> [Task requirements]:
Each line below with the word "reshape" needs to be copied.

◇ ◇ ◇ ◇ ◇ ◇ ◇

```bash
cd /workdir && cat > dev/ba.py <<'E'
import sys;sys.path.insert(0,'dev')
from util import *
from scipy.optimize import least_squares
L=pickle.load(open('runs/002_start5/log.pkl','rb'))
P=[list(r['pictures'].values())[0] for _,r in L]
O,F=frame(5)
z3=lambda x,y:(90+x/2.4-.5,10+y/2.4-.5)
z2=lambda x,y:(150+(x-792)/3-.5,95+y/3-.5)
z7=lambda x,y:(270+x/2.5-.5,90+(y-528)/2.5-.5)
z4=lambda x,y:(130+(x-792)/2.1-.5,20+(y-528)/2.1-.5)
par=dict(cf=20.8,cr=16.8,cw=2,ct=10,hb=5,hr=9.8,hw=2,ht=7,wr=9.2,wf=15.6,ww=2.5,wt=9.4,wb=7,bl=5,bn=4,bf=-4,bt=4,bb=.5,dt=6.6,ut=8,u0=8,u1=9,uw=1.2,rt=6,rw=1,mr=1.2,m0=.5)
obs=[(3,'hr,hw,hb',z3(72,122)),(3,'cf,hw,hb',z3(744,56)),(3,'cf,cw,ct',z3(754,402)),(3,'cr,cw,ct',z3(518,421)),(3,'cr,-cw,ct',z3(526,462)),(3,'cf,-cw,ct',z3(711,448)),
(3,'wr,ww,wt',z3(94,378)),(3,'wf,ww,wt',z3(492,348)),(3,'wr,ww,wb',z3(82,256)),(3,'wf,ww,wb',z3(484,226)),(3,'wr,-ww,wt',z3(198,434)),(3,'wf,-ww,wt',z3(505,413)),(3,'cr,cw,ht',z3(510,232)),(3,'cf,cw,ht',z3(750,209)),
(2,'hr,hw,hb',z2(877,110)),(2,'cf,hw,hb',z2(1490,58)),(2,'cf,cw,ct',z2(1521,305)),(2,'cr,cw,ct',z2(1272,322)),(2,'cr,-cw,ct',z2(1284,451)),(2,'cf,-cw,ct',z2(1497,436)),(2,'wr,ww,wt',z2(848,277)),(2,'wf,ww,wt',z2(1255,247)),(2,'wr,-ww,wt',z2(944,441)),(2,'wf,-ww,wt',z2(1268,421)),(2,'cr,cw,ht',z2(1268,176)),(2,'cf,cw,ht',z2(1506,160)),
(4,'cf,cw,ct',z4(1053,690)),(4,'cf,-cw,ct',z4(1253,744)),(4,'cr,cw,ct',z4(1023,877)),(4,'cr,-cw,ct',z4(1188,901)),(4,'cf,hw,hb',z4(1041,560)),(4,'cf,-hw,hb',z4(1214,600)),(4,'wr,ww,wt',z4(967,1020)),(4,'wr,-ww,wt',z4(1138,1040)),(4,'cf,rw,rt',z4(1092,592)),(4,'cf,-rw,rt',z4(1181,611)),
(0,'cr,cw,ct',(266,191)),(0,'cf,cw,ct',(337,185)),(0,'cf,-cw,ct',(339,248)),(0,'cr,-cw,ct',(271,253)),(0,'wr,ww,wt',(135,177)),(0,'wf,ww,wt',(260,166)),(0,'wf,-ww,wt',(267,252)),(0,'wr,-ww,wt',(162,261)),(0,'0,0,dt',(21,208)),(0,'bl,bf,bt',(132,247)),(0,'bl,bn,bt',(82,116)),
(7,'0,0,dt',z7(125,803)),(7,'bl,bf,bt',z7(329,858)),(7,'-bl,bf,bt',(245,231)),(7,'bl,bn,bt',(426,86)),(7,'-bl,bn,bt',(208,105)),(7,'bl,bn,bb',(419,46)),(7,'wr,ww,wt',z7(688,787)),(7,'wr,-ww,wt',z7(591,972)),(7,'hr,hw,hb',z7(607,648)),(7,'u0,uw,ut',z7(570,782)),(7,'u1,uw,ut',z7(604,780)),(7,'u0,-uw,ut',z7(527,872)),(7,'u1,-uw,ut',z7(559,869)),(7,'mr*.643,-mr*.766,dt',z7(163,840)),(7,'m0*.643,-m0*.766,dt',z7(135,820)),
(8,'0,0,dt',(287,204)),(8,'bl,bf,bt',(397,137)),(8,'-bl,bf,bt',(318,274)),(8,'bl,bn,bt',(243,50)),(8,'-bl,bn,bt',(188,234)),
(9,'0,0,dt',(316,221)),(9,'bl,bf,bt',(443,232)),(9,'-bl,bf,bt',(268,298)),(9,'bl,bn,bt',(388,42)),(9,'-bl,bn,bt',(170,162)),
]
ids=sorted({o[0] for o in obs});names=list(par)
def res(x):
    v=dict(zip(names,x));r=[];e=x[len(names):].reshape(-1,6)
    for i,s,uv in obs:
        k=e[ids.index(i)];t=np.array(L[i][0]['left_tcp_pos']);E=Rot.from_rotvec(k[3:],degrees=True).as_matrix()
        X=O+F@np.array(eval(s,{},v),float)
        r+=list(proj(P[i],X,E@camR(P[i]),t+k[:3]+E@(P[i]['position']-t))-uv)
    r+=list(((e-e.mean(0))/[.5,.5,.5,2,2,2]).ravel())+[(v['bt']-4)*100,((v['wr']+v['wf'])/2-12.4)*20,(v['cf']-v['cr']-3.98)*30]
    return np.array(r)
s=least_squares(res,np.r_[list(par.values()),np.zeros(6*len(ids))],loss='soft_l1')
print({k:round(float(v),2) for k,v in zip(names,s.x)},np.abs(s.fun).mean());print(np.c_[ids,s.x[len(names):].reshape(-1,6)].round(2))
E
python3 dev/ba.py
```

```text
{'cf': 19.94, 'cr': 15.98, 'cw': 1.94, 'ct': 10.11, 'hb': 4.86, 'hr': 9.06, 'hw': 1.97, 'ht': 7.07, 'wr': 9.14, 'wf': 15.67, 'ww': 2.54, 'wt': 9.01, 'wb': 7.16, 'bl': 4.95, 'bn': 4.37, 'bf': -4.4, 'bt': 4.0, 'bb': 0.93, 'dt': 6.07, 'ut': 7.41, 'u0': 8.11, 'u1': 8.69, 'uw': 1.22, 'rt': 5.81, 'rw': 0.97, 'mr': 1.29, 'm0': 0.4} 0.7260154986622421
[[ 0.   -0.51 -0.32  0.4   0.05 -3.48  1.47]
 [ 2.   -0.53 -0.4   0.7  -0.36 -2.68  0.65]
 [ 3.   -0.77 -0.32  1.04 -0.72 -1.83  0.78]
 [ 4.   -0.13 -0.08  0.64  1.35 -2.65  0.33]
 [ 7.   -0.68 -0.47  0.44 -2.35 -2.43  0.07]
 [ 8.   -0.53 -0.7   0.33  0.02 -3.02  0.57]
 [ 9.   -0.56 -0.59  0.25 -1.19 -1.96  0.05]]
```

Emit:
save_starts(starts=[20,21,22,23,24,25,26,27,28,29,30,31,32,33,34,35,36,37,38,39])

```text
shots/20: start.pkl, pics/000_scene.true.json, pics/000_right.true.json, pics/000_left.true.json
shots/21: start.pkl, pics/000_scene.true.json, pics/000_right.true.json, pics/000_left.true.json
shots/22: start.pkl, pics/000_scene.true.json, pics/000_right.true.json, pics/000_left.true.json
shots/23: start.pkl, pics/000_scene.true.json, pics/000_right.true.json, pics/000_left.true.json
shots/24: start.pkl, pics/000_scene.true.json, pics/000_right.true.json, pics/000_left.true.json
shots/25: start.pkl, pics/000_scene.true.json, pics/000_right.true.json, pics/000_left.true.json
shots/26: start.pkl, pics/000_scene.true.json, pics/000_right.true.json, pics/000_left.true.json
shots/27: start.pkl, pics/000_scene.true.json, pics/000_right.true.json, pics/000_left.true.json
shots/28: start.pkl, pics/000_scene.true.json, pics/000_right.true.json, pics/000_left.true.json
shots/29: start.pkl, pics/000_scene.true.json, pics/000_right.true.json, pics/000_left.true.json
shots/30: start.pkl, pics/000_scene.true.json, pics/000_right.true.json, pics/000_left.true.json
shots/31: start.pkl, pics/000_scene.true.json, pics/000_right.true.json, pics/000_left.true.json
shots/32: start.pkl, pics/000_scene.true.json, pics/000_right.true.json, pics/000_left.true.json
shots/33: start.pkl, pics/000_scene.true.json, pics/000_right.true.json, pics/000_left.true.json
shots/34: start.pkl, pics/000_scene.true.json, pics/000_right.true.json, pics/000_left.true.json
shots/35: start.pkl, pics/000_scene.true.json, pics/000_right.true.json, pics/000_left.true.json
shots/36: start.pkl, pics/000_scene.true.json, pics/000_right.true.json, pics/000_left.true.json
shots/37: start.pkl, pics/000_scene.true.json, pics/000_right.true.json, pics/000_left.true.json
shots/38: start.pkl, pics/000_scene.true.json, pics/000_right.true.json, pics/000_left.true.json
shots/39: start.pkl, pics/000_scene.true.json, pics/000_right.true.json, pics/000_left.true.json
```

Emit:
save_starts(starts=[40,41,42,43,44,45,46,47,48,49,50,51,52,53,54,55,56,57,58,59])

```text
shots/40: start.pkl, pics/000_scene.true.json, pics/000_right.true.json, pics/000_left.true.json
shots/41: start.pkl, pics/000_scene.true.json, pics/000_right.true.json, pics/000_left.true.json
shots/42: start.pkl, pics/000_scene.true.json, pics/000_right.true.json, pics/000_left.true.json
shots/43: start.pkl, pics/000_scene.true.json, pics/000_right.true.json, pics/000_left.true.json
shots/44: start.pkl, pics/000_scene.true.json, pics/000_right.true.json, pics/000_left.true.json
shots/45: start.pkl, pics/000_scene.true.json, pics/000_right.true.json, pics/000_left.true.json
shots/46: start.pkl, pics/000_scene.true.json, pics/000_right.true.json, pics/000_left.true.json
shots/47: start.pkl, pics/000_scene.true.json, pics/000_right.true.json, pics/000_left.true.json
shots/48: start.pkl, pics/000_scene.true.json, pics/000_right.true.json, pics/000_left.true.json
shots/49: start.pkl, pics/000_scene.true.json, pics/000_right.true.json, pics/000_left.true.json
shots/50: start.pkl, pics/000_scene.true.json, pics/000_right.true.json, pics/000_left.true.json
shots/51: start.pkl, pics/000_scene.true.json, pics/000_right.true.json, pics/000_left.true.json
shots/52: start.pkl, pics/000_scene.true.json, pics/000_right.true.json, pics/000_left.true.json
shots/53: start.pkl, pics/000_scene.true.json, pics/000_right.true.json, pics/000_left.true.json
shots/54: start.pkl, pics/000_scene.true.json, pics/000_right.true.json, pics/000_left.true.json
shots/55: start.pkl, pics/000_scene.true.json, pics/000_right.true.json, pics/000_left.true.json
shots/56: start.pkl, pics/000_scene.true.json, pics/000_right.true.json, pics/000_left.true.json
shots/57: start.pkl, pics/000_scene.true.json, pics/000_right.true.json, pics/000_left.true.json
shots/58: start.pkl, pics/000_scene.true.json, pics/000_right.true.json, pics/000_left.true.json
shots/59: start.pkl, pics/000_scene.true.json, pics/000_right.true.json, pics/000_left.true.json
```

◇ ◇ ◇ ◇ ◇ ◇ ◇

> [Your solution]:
    v=dict(zip(names,x));r=[];e=x[len(names):].reshape(-1,6)
print({k:round(float(v),2) for k,v in zip(names,s.x)},np.abs(s.fun).mean());print(np.c_[ids,s.x[len(names):].reshape(-1,6)].round(2))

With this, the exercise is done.